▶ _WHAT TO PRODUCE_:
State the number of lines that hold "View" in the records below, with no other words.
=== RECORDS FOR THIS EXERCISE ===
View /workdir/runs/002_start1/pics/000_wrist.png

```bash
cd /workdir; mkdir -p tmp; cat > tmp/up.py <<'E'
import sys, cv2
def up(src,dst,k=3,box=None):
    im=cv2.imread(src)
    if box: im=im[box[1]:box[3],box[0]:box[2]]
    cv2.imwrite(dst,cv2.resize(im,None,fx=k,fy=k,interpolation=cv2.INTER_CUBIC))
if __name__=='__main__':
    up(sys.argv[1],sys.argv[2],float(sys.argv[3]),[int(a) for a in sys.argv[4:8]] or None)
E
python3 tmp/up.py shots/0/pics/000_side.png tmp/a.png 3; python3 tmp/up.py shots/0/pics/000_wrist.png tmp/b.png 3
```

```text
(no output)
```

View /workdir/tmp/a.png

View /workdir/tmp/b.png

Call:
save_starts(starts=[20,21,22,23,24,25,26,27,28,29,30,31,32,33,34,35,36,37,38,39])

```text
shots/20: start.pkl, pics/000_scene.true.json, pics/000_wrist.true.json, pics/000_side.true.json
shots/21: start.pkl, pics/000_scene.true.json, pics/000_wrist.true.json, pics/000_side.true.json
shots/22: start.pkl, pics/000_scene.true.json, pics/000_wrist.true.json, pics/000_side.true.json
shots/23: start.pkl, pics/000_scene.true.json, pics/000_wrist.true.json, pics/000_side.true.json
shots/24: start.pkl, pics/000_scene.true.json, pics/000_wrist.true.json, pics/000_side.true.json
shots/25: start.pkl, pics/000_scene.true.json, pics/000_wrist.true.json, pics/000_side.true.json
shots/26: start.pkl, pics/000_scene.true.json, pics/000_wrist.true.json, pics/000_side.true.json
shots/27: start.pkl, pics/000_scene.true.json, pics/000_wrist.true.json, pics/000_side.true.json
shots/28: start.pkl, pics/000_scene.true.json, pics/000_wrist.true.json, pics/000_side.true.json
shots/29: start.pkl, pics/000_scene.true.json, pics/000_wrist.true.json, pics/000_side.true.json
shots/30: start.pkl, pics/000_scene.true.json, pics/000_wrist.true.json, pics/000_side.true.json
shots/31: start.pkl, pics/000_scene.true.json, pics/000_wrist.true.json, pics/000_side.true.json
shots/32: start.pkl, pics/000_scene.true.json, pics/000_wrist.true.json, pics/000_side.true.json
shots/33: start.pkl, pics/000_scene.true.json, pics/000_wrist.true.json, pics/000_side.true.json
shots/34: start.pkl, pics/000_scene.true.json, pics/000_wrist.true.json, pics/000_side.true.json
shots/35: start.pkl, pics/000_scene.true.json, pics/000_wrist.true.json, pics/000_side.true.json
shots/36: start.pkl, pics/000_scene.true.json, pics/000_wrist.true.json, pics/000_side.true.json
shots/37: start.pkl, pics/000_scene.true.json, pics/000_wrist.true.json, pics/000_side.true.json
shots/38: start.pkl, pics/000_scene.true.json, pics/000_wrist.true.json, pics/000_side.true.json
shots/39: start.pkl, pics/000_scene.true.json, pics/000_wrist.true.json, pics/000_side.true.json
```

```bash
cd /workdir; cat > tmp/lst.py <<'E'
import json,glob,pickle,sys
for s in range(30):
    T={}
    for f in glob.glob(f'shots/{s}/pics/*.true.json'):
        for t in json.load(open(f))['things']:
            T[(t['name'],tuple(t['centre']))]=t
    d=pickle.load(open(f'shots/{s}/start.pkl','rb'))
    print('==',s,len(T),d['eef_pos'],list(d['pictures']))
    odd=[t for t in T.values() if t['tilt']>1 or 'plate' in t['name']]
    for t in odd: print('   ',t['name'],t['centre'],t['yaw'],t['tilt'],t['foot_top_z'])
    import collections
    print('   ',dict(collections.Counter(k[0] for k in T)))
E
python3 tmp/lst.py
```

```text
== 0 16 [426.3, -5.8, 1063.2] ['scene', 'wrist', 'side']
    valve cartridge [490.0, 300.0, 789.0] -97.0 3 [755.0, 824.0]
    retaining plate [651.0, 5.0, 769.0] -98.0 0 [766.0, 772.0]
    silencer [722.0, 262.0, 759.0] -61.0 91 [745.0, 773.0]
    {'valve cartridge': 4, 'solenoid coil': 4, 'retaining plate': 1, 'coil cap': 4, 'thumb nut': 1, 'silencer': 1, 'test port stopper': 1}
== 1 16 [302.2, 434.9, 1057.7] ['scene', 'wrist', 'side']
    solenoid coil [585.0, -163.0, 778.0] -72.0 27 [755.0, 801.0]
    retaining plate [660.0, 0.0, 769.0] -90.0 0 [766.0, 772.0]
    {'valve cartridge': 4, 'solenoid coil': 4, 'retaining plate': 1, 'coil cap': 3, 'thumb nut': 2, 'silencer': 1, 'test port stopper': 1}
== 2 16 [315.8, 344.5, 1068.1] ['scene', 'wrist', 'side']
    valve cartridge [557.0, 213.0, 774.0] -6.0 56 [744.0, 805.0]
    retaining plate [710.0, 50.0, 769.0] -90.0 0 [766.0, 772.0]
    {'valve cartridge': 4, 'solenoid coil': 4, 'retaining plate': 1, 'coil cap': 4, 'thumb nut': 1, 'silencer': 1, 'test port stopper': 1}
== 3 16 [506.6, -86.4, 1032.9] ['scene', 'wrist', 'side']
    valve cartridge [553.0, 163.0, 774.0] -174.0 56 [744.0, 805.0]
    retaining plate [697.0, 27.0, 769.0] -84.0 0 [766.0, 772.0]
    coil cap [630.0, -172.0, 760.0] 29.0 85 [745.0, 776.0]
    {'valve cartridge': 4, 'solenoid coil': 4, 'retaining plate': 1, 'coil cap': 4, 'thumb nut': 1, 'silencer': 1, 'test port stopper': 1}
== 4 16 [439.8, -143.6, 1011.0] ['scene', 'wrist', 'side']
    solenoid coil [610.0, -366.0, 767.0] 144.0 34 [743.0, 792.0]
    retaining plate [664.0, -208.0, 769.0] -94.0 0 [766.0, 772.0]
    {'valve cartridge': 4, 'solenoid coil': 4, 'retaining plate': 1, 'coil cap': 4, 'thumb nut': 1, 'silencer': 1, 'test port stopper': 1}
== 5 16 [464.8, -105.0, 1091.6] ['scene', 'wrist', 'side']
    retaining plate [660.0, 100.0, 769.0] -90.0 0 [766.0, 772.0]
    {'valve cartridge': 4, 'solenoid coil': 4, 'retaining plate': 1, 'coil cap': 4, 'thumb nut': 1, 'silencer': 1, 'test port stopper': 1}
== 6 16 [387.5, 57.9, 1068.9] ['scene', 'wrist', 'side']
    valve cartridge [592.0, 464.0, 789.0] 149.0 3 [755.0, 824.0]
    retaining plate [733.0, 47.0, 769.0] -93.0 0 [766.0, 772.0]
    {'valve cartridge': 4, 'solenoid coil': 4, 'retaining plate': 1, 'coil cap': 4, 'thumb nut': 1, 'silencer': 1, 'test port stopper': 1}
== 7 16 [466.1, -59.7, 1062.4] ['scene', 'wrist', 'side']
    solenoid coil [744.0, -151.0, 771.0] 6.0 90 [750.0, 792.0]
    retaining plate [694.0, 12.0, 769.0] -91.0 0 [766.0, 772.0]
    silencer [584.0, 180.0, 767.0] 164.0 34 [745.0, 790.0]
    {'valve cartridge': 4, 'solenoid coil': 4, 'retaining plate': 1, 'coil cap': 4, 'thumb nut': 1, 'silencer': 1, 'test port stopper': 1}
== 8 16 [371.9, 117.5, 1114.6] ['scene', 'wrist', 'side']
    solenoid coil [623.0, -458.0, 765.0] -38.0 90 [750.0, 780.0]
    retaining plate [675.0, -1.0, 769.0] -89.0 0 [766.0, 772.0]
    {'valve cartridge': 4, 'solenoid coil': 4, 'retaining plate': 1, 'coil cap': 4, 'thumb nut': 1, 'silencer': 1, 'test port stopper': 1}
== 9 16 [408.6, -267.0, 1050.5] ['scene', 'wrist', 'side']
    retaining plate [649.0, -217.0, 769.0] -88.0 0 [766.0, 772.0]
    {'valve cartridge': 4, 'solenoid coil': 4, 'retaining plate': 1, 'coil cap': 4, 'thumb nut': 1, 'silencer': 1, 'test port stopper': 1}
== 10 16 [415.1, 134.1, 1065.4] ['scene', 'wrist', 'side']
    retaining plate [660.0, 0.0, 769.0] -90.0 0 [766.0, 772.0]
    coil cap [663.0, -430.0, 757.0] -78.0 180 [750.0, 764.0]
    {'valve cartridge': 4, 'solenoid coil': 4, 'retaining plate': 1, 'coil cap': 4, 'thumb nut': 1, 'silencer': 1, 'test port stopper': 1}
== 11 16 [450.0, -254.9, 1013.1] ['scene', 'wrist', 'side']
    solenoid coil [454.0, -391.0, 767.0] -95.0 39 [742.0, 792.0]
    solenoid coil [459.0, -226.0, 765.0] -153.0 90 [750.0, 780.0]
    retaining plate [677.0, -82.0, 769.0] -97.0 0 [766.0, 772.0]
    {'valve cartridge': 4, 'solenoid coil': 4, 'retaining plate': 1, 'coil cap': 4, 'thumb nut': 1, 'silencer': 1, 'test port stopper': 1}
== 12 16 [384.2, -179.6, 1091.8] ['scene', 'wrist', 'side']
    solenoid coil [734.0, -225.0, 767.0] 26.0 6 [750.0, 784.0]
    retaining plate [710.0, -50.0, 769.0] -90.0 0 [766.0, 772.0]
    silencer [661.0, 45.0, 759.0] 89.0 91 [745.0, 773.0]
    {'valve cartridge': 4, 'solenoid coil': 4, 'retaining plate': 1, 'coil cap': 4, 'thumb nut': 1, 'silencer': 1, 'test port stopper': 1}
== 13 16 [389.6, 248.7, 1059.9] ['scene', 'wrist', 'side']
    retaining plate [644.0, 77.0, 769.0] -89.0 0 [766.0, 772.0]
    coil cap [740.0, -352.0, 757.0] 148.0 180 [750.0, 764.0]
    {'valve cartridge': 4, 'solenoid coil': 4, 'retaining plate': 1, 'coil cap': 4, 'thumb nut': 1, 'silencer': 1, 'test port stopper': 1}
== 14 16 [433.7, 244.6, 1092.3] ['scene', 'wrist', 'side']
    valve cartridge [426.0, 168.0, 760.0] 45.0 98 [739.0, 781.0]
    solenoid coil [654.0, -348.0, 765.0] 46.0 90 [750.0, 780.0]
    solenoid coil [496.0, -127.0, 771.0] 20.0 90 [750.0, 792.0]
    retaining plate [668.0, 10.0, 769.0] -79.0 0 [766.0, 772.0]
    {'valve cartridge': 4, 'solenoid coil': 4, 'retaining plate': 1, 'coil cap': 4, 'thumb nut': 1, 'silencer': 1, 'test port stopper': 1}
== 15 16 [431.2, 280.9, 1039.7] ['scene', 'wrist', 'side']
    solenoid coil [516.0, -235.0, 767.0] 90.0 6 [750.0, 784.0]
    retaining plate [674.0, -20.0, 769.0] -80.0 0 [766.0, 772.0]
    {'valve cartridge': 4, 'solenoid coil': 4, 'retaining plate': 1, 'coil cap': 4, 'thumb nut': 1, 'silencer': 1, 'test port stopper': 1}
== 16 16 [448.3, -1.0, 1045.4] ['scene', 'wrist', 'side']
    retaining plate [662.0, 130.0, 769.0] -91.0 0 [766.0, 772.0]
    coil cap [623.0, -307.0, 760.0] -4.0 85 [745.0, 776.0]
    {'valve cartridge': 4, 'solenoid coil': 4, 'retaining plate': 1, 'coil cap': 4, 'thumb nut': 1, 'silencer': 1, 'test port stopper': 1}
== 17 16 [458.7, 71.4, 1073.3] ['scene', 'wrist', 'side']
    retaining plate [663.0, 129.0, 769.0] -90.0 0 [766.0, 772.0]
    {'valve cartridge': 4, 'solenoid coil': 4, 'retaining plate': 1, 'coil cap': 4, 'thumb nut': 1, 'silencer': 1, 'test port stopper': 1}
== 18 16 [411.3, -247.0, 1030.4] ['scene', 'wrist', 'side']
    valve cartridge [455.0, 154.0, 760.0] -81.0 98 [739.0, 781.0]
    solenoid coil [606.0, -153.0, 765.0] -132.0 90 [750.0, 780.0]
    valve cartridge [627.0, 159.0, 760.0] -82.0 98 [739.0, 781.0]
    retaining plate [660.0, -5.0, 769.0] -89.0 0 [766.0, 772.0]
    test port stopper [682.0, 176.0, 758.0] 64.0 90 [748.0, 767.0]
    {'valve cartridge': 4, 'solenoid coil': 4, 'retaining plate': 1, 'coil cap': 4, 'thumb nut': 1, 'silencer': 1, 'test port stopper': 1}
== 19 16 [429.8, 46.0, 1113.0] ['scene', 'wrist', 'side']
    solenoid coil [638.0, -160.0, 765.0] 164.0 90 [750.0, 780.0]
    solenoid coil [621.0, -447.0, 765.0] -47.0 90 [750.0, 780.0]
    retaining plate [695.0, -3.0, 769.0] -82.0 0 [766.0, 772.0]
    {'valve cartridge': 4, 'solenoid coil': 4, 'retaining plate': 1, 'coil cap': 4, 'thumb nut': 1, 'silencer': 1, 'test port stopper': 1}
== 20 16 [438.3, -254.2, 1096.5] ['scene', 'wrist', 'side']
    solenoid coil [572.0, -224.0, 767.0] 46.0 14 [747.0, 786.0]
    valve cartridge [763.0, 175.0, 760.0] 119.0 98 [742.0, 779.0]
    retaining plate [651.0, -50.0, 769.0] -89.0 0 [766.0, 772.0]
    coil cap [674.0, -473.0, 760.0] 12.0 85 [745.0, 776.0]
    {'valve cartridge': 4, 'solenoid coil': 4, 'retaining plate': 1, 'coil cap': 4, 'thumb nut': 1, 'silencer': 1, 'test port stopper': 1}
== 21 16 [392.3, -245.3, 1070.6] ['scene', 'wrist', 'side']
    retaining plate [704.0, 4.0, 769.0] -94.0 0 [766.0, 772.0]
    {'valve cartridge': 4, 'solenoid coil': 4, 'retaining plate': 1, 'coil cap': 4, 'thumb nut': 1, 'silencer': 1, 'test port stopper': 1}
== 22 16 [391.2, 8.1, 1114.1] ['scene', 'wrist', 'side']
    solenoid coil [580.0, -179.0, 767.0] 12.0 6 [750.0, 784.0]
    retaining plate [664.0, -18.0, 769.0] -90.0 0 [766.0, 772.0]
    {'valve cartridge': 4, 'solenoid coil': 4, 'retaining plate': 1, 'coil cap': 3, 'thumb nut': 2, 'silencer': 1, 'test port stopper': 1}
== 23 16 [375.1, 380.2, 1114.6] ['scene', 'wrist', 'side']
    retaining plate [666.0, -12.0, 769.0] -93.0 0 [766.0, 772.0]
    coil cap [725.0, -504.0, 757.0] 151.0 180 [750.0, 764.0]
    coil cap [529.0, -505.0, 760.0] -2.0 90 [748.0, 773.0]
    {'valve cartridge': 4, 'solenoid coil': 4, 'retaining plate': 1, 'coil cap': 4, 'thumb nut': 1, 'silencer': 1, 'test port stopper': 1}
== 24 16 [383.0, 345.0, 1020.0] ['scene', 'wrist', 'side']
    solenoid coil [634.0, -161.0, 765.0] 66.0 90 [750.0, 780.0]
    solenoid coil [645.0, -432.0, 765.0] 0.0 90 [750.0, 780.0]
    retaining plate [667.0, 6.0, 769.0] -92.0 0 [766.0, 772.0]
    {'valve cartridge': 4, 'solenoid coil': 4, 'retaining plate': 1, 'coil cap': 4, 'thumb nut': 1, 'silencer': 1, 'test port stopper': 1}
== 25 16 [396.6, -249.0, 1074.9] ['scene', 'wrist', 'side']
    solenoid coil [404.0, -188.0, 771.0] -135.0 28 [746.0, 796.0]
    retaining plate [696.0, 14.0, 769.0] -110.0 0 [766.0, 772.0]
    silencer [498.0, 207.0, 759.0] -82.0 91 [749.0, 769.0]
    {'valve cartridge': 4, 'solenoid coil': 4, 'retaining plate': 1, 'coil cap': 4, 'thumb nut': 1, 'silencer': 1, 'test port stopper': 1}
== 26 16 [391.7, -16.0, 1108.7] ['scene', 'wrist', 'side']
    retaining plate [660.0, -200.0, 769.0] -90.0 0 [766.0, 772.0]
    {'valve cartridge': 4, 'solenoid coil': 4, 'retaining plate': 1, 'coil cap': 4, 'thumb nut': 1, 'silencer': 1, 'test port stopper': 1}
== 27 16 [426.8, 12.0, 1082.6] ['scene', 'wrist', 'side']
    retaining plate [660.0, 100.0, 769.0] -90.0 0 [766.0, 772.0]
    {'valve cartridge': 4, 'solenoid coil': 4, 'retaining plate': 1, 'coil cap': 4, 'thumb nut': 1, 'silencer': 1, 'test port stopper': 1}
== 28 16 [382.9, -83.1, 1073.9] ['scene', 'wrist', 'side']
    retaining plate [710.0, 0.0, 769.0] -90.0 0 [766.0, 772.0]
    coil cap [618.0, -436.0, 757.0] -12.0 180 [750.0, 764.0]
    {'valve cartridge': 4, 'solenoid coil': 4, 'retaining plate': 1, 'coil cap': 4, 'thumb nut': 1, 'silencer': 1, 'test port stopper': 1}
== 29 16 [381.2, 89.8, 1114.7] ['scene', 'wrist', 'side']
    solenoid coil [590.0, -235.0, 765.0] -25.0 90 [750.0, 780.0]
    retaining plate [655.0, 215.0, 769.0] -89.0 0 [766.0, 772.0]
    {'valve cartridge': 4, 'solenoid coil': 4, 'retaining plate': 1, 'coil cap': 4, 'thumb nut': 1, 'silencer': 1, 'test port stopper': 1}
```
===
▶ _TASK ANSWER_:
3